Он растворил оконницу, чтоб утренняя свежесть вытеснила из ложни духоту.
– Такой позор достоин смеха, – сказал Род.
– Однако есть позор, достойный слез, – дрогнул голосом Яким. – Одиннадцать князей стянули по Андрееву изволу свои дружины к Киеву. Ведь от Андрея теперь зависят владетели смоленский, муромский, рязанский, полоцкий, волынский… Недосуг перечислять. Короче, Киев взяли. За всю его историю впервые не иноплеменниками, а своими Киев был взят на щит. И что там сотворили христиане? Три дня грабили не токмо что кыян, а церкви и монастыри. Уволокли из Десятинной, из святой Софии иконы, ризы, книги, даже – горько говорить! – колокола! А предводил новый любимец Борис Жидиславич. Разор и погарь нашёл в Киеве Андреев посаженник Глеб Гюргич. Ту же пустоту замыслил наш всевластец сотворить в Великом Новгороде, да Богоматерь не попустила. С позором отступил Жидиславич. А вскоре и под Киевом воевода попал в проруху. Понятно, кыяне после учинённого зла провозгласили от Андрея вольность. Он осерчал. Двадцать князей двинул на непокорных. К Жидиславичу присовокупил сына Гюргия. Кыяне заперлись в Вышгороде. Держались десять седмиц. Вдруг струсил Жидиславич. Узрел рать вдали. Думал, осаждённым помога. Бросился в Днепр со всеми силами. Из Вышгорода – вылазка. И… очервленел Днепр! Вот так-то! Ныне, как прежде, ссоры да которы. Святослав Всеволодам – смерть его не приберёт! – жжёт Новгород-Северскую область племянника своего Олега, сына Святослава Ольговича. А в Киеве что ни день – новый князь…

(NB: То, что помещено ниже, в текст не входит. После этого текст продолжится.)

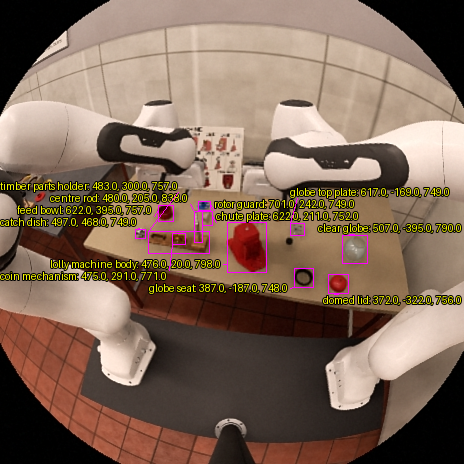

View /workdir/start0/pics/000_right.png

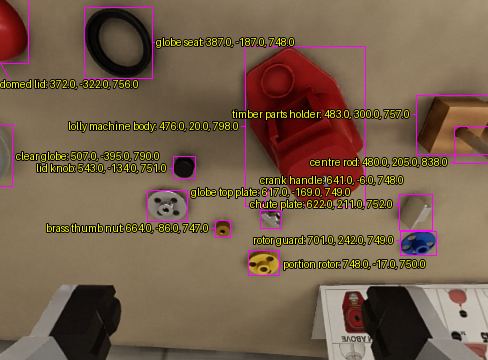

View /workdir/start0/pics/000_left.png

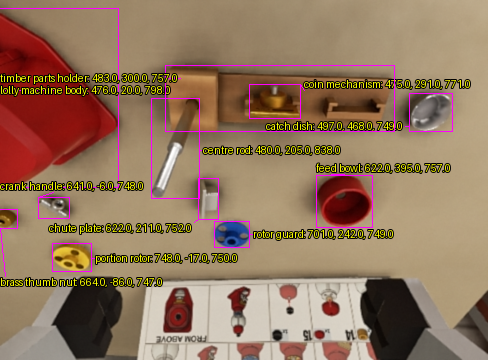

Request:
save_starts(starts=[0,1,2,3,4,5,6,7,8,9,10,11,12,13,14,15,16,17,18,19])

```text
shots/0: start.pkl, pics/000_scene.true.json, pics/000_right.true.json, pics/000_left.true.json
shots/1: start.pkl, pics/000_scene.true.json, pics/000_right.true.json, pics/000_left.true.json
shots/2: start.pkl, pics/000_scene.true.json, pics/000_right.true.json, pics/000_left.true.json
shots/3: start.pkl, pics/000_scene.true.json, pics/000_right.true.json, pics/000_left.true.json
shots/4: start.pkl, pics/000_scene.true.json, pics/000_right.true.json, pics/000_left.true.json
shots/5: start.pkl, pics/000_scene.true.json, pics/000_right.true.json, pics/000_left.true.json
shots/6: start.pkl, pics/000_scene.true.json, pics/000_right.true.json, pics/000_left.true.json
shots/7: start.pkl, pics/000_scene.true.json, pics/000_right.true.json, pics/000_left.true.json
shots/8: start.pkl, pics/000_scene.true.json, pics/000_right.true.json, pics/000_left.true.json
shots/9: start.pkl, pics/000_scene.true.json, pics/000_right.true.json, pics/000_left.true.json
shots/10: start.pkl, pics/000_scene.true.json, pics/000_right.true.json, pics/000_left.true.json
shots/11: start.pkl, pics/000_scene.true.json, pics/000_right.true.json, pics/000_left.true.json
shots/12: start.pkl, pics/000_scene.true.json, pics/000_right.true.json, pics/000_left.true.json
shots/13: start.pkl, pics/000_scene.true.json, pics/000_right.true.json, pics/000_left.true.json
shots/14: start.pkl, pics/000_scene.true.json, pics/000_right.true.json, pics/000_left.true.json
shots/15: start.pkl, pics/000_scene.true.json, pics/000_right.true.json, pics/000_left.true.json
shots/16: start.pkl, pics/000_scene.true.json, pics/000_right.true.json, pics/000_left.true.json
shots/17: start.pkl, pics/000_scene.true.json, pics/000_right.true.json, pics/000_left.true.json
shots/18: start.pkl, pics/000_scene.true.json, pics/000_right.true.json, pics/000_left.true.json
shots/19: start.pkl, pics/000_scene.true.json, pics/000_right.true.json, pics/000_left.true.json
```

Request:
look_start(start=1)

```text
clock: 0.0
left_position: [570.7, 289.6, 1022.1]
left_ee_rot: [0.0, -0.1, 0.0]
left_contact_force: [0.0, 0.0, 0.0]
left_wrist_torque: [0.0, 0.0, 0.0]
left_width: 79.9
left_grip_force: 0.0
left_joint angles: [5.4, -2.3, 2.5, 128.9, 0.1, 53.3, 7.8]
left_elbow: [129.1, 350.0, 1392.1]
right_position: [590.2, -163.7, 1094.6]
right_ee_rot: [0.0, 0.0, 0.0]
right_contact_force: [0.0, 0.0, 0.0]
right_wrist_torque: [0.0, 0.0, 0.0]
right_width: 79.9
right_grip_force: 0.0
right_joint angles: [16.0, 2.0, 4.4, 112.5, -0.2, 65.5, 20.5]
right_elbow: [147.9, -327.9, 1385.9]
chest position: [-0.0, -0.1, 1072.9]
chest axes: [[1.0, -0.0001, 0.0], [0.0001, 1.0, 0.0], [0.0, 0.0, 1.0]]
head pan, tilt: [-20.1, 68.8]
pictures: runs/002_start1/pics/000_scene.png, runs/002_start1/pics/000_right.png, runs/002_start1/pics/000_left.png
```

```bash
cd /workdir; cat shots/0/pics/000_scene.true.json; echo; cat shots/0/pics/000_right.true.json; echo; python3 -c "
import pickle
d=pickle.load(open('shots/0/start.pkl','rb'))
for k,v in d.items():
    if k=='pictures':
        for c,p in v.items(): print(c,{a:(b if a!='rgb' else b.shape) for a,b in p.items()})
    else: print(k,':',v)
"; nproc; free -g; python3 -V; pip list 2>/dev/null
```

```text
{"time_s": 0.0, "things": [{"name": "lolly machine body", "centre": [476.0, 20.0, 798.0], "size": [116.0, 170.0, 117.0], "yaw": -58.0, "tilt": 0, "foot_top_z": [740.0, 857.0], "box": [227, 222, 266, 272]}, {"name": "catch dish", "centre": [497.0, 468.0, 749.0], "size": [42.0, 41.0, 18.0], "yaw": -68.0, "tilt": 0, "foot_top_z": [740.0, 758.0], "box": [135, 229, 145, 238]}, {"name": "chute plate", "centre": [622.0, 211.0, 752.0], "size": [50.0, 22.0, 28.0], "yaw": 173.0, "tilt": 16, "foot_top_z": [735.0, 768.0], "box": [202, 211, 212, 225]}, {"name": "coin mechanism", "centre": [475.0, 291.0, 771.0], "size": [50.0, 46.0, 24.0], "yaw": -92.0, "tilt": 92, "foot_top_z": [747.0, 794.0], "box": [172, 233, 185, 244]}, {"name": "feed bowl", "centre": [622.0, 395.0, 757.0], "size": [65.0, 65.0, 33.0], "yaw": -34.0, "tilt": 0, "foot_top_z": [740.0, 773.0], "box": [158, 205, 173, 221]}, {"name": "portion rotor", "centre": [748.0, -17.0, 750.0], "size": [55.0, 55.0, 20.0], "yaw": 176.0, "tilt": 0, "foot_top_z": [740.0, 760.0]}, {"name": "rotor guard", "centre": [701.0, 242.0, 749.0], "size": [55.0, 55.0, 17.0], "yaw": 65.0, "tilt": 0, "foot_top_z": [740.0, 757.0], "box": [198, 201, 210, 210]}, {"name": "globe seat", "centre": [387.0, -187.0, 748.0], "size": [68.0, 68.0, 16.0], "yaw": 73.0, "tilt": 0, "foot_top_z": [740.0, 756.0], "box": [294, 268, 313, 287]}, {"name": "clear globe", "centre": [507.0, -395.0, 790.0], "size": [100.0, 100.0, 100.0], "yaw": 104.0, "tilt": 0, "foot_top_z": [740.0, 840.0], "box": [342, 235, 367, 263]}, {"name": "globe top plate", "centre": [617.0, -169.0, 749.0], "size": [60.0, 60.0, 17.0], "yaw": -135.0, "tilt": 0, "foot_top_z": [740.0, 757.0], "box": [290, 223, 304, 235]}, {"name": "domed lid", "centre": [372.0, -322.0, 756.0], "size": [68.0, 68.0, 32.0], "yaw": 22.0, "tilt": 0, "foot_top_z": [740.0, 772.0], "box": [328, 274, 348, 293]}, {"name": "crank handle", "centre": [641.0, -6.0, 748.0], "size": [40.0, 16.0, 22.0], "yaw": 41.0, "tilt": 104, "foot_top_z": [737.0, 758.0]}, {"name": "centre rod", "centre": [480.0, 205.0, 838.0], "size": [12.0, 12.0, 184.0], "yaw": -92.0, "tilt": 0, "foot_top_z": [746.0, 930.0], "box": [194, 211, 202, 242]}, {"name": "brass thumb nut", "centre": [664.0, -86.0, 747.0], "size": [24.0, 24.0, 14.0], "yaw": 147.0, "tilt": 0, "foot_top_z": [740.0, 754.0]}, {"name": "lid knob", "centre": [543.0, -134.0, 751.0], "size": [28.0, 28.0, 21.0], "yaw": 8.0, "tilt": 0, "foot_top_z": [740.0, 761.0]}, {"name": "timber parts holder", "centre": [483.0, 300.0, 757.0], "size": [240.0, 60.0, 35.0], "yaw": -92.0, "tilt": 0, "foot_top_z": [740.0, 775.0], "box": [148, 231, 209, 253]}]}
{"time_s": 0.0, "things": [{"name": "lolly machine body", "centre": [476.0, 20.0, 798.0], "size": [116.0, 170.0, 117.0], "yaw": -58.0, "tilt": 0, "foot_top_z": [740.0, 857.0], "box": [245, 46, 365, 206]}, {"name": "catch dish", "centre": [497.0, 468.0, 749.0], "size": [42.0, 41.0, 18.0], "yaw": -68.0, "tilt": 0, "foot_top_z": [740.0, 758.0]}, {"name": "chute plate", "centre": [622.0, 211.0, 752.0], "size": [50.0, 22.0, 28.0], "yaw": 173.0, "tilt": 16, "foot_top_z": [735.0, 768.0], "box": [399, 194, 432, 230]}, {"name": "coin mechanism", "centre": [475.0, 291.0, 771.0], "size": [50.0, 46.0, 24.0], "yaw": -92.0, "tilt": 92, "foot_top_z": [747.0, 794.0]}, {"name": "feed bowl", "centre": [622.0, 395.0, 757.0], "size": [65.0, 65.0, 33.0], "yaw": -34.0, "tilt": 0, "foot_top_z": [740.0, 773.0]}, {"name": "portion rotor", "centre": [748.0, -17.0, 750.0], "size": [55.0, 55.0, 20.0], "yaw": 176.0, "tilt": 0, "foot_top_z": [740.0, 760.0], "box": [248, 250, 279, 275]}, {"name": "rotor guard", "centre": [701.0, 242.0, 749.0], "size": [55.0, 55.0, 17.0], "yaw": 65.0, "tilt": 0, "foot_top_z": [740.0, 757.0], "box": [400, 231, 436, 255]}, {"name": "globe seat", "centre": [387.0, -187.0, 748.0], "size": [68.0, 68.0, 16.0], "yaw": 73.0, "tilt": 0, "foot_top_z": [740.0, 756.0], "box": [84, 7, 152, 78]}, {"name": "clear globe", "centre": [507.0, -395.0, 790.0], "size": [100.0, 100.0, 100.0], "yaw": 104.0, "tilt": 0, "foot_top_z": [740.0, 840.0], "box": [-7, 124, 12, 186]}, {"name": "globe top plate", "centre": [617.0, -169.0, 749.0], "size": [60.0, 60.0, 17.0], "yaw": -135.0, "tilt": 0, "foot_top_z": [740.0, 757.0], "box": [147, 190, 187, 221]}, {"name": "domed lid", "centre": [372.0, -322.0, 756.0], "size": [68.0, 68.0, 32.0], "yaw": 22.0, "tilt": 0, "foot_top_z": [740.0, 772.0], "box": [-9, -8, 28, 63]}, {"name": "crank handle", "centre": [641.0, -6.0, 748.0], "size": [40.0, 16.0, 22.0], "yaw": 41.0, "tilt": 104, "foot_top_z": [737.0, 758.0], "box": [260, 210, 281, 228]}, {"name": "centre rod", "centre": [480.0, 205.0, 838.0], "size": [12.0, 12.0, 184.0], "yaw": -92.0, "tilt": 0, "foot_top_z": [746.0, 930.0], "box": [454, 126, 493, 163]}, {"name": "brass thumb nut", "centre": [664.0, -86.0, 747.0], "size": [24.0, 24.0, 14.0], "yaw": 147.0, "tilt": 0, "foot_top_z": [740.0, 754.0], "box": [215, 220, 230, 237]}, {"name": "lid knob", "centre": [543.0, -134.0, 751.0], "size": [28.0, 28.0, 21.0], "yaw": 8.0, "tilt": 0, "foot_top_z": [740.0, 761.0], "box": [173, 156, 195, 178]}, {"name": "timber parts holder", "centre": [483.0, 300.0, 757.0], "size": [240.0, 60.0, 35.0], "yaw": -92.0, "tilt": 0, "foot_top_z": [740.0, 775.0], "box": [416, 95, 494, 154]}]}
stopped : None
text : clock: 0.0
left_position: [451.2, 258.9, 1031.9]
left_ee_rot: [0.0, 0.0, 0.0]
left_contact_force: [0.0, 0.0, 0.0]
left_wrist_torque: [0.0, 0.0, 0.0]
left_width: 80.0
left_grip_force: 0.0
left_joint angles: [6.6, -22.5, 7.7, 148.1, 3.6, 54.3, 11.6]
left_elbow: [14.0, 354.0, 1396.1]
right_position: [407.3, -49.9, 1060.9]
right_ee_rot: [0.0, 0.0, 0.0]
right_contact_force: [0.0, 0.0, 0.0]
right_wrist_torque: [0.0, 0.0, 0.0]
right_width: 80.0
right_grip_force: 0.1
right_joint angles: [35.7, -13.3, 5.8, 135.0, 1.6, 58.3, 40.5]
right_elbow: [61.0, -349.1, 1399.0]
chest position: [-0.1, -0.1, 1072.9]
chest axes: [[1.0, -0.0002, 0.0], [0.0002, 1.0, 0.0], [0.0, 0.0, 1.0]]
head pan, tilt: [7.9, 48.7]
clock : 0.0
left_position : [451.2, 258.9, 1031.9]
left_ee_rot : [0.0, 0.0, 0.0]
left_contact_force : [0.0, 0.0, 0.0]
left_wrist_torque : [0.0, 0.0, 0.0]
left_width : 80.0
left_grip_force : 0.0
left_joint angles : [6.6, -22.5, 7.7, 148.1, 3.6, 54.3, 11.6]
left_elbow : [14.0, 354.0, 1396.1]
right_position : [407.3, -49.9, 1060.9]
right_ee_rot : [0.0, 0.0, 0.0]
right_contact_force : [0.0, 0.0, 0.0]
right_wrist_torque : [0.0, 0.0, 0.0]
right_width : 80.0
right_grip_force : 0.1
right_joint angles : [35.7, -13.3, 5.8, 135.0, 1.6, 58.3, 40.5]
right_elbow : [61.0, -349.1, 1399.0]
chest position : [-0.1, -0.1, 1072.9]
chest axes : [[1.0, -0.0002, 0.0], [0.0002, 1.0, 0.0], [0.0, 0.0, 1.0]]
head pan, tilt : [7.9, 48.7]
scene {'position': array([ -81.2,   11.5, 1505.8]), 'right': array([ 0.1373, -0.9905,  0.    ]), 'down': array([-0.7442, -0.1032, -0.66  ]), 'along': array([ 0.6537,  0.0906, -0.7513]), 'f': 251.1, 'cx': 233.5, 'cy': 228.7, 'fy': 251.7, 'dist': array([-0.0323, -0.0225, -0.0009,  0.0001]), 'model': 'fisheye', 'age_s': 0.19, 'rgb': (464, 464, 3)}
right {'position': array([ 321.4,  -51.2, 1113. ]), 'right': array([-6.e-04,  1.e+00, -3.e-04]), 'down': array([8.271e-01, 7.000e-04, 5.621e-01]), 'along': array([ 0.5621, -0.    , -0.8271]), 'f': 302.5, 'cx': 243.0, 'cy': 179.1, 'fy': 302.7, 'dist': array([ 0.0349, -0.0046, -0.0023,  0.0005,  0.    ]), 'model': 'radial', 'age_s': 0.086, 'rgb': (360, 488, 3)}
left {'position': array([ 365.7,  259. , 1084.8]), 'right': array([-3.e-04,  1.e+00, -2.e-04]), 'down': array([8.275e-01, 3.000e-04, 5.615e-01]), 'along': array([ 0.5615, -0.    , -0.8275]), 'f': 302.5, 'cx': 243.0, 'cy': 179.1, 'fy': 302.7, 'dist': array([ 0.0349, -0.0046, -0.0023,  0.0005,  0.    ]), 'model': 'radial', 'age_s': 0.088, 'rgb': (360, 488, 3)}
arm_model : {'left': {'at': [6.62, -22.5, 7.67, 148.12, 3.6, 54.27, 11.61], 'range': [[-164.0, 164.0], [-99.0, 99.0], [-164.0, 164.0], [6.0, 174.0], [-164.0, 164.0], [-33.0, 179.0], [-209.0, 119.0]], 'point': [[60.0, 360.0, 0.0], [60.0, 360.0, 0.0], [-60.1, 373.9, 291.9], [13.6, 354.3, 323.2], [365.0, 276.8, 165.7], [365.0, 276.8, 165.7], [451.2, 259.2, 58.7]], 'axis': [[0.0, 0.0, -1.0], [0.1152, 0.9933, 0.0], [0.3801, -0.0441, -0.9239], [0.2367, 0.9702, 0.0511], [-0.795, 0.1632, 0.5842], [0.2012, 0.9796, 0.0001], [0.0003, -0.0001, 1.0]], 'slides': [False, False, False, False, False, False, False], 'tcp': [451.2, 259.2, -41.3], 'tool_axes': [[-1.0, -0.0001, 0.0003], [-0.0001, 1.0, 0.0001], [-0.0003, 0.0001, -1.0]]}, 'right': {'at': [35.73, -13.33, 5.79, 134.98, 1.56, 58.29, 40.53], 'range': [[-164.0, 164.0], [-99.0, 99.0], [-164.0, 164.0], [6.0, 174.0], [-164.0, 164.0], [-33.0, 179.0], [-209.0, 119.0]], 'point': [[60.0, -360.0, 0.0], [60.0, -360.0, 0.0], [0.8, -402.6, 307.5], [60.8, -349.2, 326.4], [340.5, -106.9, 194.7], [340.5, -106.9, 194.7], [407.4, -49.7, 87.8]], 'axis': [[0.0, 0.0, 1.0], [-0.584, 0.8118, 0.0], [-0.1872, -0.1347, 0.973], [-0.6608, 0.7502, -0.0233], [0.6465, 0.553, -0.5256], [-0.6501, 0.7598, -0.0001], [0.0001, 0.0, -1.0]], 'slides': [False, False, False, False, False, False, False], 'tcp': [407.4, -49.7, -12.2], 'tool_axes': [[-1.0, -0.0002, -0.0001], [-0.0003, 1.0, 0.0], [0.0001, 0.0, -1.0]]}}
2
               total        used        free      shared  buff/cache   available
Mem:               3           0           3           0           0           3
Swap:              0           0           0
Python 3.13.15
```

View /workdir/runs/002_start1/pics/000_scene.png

Род, отвлекаясь мыслями от тяжкого рассказа, думал о своём.
– Не слушает тебя Андрей? – спросил он невпопад.
– Меня? – скривил лицо Яким. – У него теперь иной постельничий, Прокопий. Юн, белолиц, как красная девица. Всем взял, кроме ума. А тиуны примучивают огнищан и смердов. Народ тает, терпит из последних сил.
– Мыслишь, вернётесь из опалы вы, народу будет легче? – спросил Род. – Вы не примучивали?
Кучкович прикусил губу, поник, потом сказал:
– Сытый легче голодного.
– Невелика утеха, – вздохнул Род, устраиваясь на своём одре, – Я все хотел спросить, – продолжил он смущённо, – какова судьба младенца, рождённого почти что двадцать лет назад?
Яким устало вытянулся на своей лавке, дышал сначала бурно, потом ровнее.
– Юного Глеба Андрей признавать не хочет. Твой сын! Ты с ним – две капли… После его рождения княгиня во дворце – как монахиня. А выросшему Глебу – ни подобающего места при государе, ни сыновнего удела. Ночует, днюет в обители Покровской близ Владимира. Мечтает о чине иноческом. – Род не откликнулся, не нашёл слов. Яким тоже умолк. Потом сердито проворчал: – Не велишь замышлять худа на Андрея? Сестра связала руки тем же повелением. Ах, если б не она, не сдерживал бы ненавистников Андреевых!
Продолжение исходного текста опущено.